I met Ghali Amdouni, the 28-year-old Italian Tunisian rapper, right in the heart of his city for a tour of the places that helped shape him, and that he in turn is now helping to reshape. It's been five years since his breakout hit, “Ninna Nanna,”dropped, catapulting him into a position of fame and influence. Now, through his music and activism, Ghali is revitalizing culture in Italy, and having a profound impact on Italian life beyond the music.

We started with coffee outside at Damm A Tra' bar on Via Vittorio Veneto, close to the Warner Music studios where he is about to start recording the first album of his freshly signed three-album deal. The espresso drinkers around us sent cheery greetings, the waitresses wore their special-customer smiles, and passersby did double takes when they spotted Ghali's red dreadlocks—Is it him?

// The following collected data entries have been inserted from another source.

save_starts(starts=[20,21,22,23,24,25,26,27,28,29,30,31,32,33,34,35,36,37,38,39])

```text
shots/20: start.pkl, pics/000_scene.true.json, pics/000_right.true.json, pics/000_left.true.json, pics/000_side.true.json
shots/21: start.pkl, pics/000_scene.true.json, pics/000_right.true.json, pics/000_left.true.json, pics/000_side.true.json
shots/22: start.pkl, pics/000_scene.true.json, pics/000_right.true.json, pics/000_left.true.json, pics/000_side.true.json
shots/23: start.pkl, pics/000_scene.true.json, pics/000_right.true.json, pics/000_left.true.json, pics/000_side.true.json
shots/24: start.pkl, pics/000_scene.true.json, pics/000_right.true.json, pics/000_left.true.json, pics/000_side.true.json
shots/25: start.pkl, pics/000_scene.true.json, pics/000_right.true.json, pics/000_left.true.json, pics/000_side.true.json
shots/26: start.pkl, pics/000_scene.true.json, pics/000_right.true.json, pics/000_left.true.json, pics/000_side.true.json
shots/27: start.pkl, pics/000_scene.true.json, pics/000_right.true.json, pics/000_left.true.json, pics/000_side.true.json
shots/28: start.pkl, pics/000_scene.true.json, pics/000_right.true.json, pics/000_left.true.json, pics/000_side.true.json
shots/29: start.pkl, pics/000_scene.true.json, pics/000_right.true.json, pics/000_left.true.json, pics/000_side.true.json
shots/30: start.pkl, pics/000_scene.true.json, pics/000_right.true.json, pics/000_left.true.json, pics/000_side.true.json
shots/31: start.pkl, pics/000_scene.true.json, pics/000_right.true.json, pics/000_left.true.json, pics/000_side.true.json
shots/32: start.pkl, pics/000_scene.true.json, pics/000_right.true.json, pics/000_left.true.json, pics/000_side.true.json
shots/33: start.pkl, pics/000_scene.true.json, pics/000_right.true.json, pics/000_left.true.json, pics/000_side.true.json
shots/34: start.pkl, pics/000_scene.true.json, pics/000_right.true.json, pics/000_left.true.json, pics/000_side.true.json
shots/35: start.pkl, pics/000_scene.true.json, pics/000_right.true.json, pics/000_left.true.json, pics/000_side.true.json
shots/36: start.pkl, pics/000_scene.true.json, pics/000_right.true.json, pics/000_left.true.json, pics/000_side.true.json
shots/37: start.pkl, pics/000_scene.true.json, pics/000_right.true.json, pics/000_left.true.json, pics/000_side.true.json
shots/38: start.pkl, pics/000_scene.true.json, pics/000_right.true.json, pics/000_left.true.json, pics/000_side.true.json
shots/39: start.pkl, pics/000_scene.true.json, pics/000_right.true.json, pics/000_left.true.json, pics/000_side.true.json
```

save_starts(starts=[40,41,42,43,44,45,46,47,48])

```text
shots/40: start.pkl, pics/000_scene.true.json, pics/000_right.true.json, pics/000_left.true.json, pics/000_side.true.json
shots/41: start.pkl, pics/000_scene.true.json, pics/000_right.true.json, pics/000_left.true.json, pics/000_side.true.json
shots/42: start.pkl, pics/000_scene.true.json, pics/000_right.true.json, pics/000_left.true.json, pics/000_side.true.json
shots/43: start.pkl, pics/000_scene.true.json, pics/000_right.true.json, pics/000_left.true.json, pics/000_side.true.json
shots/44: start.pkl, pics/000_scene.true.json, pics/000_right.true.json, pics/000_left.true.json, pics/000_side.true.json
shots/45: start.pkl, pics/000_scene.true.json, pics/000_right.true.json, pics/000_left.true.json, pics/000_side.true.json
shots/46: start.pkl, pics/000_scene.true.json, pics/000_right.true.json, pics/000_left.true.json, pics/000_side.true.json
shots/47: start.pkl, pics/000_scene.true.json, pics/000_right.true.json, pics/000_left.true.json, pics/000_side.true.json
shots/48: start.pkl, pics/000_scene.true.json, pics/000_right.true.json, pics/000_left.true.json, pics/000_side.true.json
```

The most frequent thing people ask about Ghali is, according to Google, “Is Ghali Italian?” The answer is yes. But with respect to Google, the real question to ask would be: “Is Italy Ghalian?” The truth is that since “Ninna Nanna,” Ghali has been transforming more than just music in Italy—he's been refashioning people's conceptions about art and identity in shocking, fundamental ways. Or as Ghali puts it: “This is crazy to say, but I am the first colored Italian rapper. Both my parents are Tunisian. And we struggled a lot. I started to do this long before 2016. I made my first song when I was 11 years old. And music in Italy then was not like music in America. Rap was not relevant, and Italian artists were one hundred percent Italian. They were struggling to think about another color. So at the beginning I felt, how can I say…”

Il razzismo?” Racism, prompts Ghali's manager, Bartolomeo Pontrelli. Barto has been with Ghali for years, and has seen a lot. But Ghali opts for another interpretation.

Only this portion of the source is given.